On random stable partitions

The stable roommates problem does not necessarily have a solution, i.e. a stable matching. We had found that, for the uniformly random instance, the expected number of solutions converges to $e^{1/2}$ as $n$, the number of members, grows, and with Rob Irving we proved that the limiting probability of solvability is $e^{1/2}/2$, at most. Stephan Mertens's extensive numerics compelled him to conjecture that this probability is of order $n^{-1/4}$. Jimmy Tan introduced a notion of a stable cyclic partition, and proved existence of such a partition for every system of members' preferences, discovering that presence of odd cycles in a stable partition is equivalent to absence of a stable matching. In this paper we show that the expected number of stable partitions with odd cycles grows as $n^{1/4}$. However the standard deviation of that number is of order $n^{3/8}\gg n^{1/4}$, too large to conclude that the odd cycles exist with high probability (whp).
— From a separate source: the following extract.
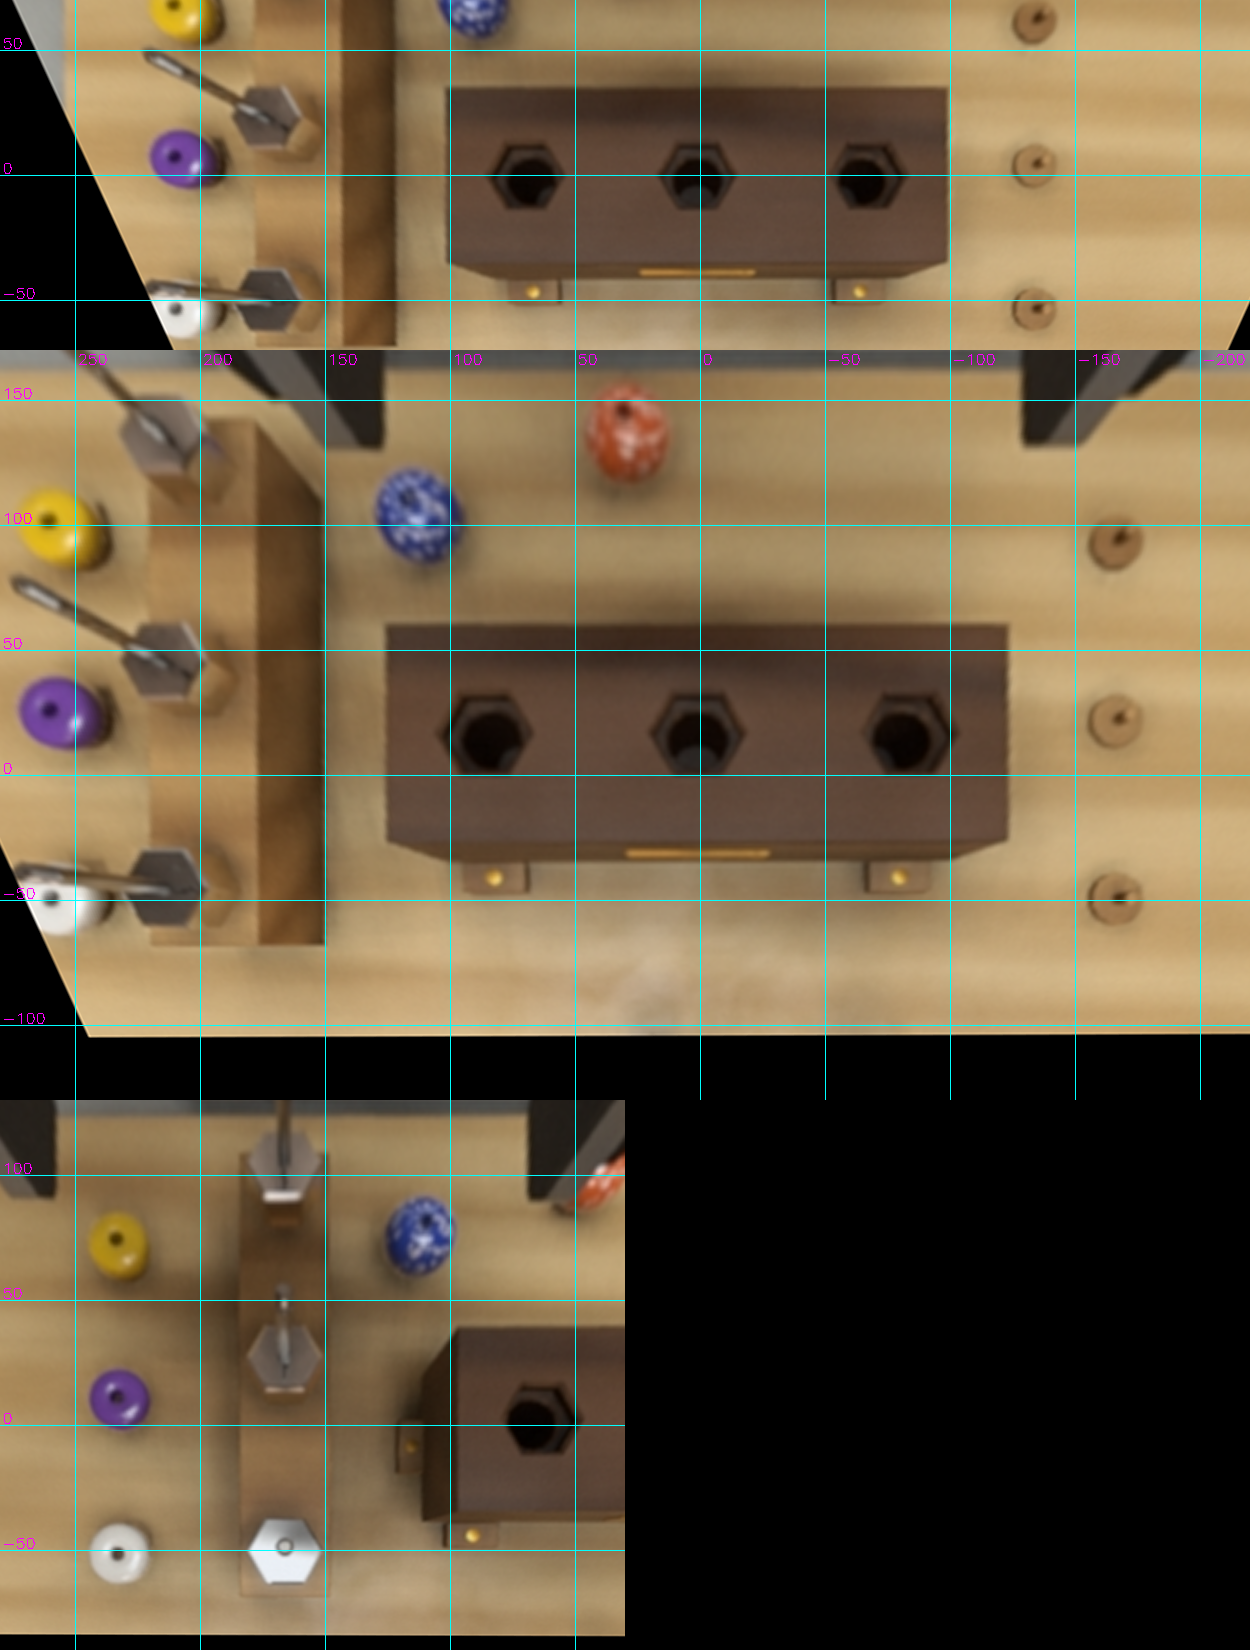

Still, as a byproduct, we show that whp the fraction of members with more than one stable "predecessor" is of order $n^{-1/4}$. Furthermore, whp the average rank of a predecessor in every stable partition is of order $n^{1/2}$. The likely size of the largest stable matching is $n/2-O(n^{1/4+o(1)})$, and the likely number of pairs of unmatched members blocking the optimal complete matching is $O(n^{3/4+o(1)})$.